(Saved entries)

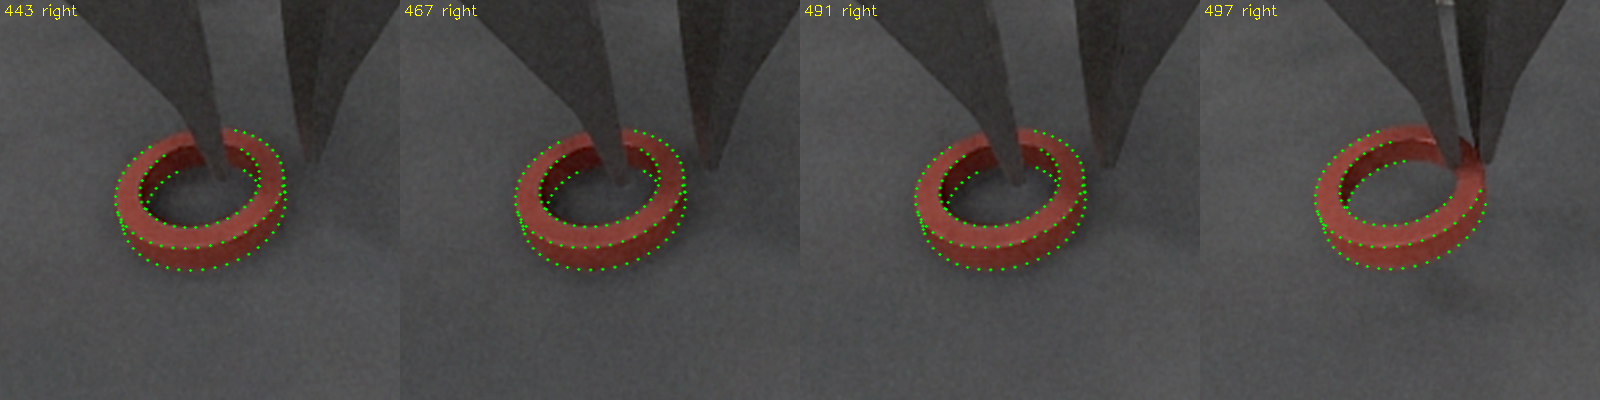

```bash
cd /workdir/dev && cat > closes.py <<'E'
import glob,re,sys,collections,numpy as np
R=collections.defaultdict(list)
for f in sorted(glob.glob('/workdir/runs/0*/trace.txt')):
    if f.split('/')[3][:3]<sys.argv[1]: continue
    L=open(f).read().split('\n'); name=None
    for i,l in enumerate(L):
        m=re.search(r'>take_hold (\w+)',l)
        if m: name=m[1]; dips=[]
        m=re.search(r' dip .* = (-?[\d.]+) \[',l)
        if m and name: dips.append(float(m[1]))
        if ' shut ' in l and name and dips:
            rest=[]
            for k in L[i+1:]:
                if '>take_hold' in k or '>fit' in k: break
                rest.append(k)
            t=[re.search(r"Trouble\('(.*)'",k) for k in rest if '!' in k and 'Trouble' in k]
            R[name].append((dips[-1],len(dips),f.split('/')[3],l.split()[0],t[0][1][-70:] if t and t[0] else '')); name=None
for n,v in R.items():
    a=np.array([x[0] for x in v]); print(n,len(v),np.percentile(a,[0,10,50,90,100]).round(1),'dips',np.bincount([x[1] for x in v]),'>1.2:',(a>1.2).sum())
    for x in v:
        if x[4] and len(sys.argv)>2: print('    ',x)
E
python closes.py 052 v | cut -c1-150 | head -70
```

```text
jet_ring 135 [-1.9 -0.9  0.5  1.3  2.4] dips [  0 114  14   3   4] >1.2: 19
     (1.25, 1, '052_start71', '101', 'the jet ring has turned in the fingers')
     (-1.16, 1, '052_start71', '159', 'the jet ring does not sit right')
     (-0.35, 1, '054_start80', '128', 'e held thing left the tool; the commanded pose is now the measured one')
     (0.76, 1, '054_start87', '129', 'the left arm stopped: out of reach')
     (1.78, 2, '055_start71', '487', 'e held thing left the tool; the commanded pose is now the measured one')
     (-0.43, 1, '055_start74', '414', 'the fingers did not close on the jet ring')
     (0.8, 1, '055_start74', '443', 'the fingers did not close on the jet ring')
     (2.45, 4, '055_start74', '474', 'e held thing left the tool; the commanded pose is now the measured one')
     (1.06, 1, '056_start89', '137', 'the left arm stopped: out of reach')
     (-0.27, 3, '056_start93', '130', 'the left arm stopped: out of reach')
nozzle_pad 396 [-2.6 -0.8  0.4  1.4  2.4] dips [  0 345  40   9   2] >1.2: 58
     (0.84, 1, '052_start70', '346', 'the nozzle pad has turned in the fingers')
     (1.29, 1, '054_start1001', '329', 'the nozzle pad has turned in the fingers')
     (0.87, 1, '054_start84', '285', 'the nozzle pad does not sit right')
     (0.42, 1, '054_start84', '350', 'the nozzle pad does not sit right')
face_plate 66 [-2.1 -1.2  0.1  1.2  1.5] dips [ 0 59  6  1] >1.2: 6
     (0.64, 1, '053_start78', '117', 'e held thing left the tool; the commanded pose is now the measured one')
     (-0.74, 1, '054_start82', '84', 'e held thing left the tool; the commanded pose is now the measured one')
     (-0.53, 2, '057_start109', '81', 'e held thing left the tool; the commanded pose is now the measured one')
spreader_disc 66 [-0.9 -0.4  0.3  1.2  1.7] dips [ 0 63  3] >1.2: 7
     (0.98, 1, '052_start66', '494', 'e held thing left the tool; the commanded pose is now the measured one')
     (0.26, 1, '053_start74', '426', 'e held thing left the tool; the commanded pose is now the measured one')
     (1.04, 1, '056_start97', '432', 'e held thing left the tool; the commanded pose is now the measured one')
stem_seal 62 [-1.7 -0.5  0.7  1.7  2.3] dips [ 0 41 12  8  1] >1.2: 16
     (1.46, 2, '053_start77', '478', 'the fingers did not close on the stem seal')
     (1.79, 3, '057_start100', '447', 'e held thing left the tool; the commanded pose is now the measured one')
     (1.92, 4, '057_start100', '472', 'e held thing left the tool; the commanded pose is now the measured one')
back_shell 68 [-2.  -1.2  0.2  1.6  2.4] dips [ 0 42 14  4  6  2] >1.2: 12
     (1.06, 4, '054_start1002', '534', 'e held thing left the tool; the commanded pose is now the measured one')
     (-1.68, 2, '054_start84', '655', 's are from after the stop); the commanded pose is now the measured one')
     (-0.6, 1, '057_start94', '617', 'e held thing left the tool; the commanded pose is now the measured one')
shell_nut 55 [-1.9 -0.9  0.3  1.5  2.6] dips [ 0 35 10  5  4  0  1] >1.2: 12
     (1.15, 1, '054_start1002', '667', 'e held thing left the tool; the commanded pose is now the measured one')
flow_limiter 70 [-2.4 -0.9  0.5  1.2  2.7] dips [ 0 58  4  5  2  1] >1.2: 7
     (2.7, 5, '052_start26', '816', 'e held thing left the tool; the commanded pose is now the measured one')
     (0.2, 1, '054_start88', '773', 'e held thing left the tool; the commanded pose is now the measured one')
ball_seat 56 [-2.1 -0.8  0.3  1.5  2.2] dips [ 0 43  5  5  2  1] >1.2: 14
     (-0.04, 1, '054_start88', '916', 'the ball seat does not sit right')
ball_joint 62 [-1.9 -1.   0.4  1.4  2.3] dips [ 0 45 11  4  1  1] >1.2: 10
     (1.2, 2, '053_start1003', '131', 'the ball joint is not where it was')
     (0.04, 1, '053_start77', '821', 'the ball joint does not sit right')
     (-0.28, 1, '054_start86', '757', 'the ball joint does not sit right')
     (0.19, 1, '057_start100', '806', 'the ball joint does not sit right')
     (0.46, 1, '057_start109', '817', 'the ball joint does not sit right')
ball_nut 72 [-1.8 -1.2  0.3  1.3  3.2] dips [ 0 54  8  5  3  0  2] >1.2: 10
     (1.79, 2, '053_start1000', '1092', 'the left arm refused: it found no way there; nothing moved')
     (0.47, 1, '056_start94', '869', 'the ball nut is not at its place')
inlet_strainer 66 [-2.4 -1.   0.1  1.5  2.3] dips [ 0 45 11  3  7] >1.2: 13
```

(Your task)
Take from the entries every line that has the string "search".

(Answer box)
        m=re.search(r'>take_hold (\w+)',l)
        m=re.search(r' dip .* = (-?[\d.]+) \[',l)
            t=[re.search(r"Trouble\('(.*)'",k) for k in rest if '!' in k and 'Trouble' in k]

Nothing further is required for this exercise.